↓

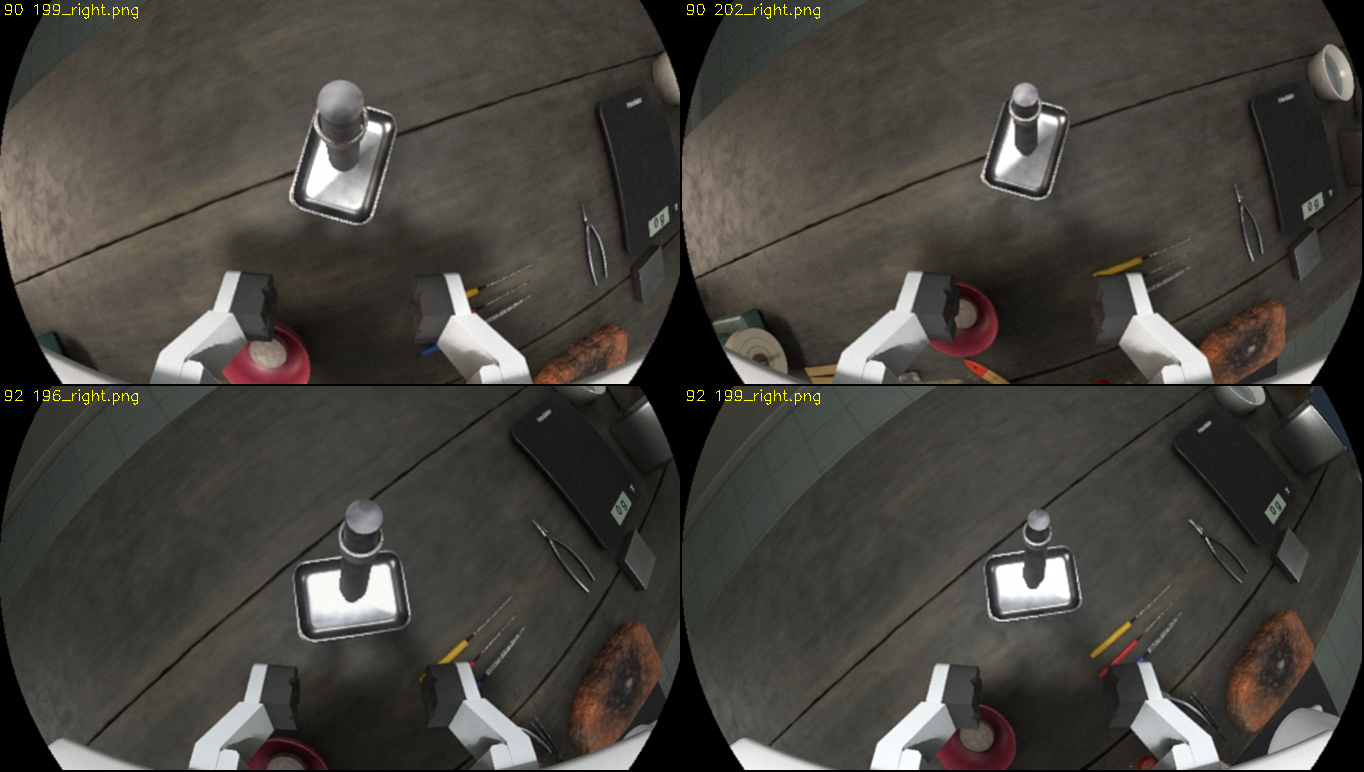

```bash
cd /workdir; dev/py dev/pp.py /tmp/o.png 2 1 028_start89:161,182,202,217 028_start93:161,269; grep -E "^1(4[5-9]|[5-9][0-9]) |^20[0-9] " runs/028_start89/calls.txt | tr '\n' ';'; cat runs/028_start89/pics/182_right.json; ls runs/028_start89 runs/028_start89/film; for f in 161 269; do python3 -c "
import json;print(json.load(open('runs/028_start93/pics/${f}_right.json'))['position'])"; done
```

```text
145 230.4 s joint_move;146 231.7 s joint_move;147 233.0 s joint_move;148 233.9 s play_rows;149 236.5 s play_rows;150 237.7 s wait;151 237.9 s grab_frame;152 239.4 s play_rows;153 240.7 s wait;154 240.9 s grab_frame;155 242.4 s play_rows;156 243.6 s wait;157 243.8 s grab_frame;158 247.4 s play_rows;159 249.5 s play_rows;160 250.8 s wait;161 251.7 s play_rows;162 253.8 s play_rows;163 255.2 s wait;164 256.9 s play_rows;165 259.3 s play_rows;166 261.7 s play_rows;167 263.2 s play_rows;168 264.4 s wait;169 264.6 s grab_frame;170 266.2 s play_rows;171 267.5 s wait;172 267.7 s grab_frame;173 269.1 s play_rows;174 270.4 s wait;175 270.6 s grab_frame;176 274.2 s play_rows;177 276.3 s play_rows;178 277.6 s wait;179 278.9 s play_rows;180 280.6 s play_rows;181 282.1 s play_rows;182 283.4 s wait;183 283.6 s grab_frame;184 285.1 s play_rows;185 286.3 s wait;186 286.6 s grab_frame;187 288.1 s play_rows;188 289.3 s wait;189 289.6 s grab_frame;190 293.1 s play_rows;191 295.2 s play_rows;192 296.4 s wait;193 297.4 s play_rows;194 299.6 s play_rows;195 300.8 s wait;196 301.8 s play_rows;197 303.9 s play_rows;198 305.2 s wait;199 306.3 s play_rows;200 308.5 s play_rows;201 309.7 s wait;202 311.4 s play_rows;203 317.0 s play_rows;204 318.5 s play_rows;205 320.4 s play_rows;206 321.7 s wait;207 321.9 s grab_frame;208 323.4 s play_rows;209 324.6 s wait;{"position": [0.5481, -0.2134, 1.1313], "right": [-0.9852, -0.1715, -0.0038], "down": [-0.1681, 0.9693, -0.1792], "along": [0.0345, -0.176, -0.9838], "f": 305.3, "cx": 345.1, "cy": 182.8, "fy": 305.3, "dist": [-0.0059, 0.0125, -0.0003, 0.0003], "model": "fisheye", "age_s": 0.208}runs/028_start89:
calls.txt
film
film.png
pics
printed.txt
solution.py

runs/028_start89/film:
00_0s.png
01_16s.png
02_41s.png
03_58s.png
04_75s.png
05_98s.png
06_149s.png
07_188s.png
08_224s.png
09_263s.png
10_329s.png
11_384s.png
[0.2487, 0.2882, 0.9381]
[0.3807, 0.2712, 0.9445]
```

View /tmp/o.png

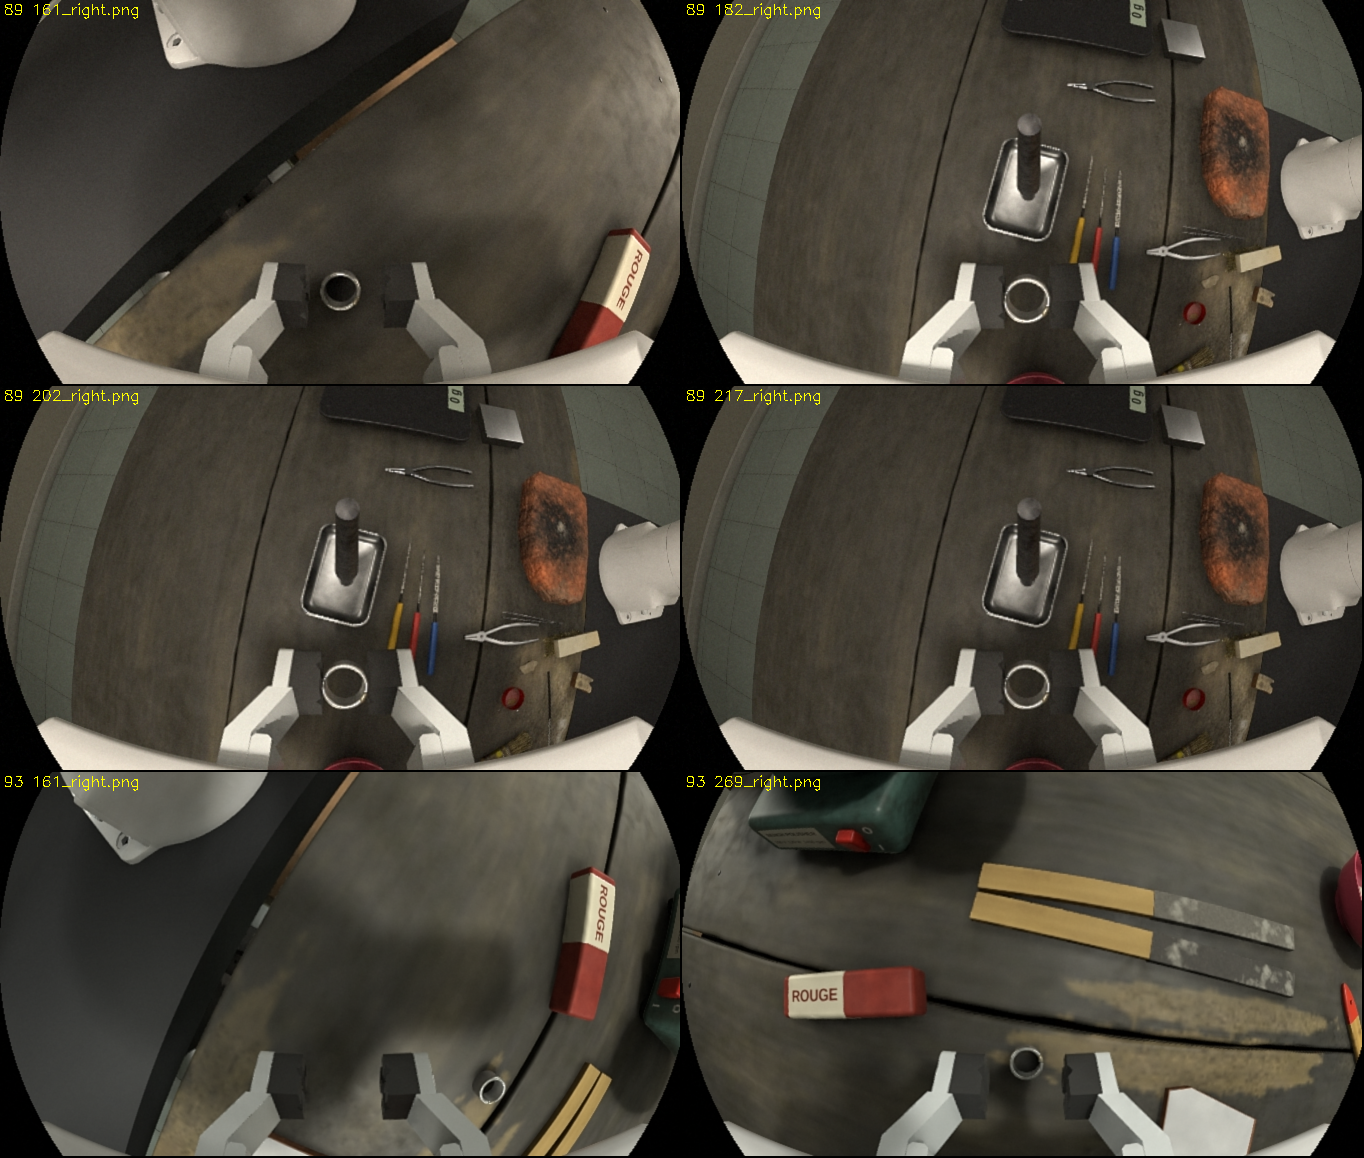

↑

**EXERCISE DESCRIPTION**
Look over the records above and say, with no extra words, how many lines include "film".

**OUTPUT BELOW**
4